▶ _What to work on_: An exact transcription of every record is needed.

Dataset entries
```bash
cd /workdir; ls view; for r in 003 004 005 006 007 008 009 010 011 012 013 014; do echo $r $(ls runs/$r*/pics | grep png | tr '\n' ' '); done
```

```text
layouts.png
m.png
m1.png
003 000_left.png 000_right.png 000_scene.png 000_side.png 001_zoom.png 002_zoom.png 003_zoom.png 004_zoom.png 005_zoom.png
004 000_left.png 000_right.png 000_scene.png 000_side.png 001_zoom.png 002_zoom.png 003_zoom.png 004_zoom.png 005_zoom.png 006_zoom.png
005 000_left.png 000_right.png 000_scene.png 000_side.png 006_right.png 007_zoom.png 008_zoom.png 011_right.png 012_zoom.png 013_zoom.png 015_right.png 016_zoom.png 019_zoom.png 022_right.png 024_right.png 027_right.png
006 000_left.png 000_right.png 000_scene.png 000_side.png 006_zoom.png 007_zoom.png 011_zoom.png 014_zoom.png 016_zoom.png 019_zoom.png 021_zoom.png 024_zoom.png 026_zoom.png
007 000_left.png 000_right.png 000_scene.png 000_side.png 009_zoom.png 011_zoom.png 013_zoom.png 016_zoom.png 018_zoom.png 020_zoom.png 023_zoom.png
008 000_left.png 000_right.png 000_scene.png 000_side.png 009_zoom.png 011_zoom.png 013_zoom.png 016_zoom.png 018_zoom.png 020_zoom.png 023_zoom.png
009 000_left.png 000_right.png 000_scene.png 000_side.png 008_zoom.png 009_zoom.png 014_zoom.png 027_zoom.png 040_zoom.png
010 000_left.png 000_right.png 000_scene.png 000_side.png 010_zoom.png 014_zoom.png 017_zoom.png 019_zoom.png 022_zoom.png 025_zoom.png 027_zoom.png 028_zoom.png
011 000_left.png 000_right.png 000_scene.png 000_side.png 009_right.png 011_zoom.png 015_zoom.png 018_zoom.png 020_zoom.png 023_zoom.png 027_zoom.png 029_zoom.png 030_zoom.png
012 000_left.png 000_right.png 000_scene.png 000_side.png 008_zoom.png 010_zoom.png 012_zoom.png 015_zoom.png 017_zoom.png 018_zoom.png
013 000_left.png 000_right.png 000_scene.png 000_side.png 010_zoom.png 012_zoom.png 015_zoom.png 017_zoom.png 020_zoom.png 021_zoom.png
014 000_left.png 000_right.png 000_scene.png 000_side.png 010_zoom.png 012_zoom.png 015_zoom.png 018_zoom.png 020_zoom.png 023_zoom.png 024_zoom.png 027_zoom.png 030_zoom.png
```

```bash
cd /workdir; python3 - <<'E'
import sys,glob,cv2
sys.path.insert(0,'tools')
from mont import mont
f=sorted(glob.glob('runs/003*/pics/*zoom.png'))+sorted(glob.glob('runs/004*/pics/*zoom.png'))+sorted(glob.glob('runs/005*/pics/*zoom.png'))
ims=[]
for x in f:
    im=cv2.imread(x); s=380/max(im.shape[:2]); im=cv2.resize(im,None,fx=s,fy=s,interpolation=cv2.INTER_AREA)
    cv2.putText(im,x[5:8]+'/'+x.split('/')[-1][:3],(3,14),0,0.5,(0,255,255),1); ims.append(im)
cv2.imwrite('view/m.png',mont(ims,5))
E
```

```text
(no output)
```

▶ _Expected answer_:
```bash
cd /workdir; ls view; for r in 003 004 005 006 007 008 009 010 011 012 013 014; do echo $r $(ls runs/$r*/pics | grep png | tr '\n' ' '); done
```

```text
layouts.png
m.png
m1.png
003 000_left.png 000_right.png 000_scene.png 000_side.png 001_zoom.png 002_zoom.png 003_zoom.png 004_zoom.png 005_zoom.png
004 000_left.png 000_right.png 000_scene.png 000_side.png 001_zoom.png 002_zoom.png 003_zoom.png 004_zoom.png 005_zoom.png 006_zoom.png
005 000_left.png 000_right.png 000_scene.png 000_side.png 006_right.png 007_zoom.png 008_zoom.png 011_right.png 012_zoom.png 013_zoom.png 015_right.png 016_zoom.png 019_zoom.png 022_right.png 024_right.png 027_right.png
006 000_left.png 000_right.png 000_scene.png 000_side.png 006_zoom.png 007_zoom.png 011_zoom.png 014_zoom.png 016_zoom.png 019_zoom.png 021_zoom.png 024_zoom.png 026_zoom.png
007 000_left.png 000_right.png 000_scene.png 000_side.png 009_zoom.png 011_zoom.png 013_zoom.png 016_zoom.png 018_zoom.png 020_zoom.png 023_zoom.png
008 000_left.png 000_right.png 000_scene.png 000_side.png 009_zoom.png 011_zoom.png 013_zoom.png 016_zoom.png 018_zoom.png 020_zoom.png 023_zoom.png
009 000_left.png 000_right.png 000_scene.png 000_side.png 008_zoom.png 009_zoom.png 014_zoom.png 027_zoom.png 040_zoom.png
010 000_left.png 000_right.png 000_scene.png 000_side.png 010_zoom.png 014_zoom.png 017_zoom.png 019_zoom.png 022_zoom.png 025_zoom.png 027_zoom.png 028_zoom.png
011 000_left.png 000_right.png 000_scene.png 000_side.png 009_right.png 011_zoom.png 015_zoom.png 018_zoom.png 020_zoom.png 023_zoom.png 027_zoom.png 029_zoom.png 030_zoom.png
012 000_left.png 000_right.png 000_scene.png 000_side.png 008_zoom.png 010_zoom.png 012_zoom.png 015_zoom.png 017_zoom.png 018_zoom.png
013 000_left.png 000_right.png 000_scene.png 000_side.png 010_zoom.png 012_zoom.png 015_zoom.png 017_zoom.png 020_zoom.png 021_zoom.png
014 000_left.png 000_right.png 000_scene.png 000_side.png 010_zoom.png 012_zoom.png 015_zoom.png 018_zoom.png 020_zoom.png 023_zoom.png 024_zoom.png 027_zoom.png 030_zoom.png
```

```bash
cd /workdir; python3 - <<'E'
import sys,glob,cv2
sys.path.insert(0,'tools')
from mont import mont
f=sorted(glob.glob('runs/003*/pics/*zoom.png'))+sorted(glob.glob('runs/004*/pics/*zoom.png'))+sorted(glob.glob('runs/005*/pics/*zoom.png'))
ims=[]
for x in f:
    im=cv2.imread(x); s=380/max(im.shape[:2]); im=cv2.resize(im,None,fx=s,fy=s,interpolation=cv2.INTER_AREA)
    cv2.putText(im,x[5:8]+'/'+x.split('/')[-1][:3],(3,14),0,0.5,(0,255,255),1); ims.append(im)
cv2.imwrite('view/m.png',mont(ims,5))
E
```

```text
(no output)
```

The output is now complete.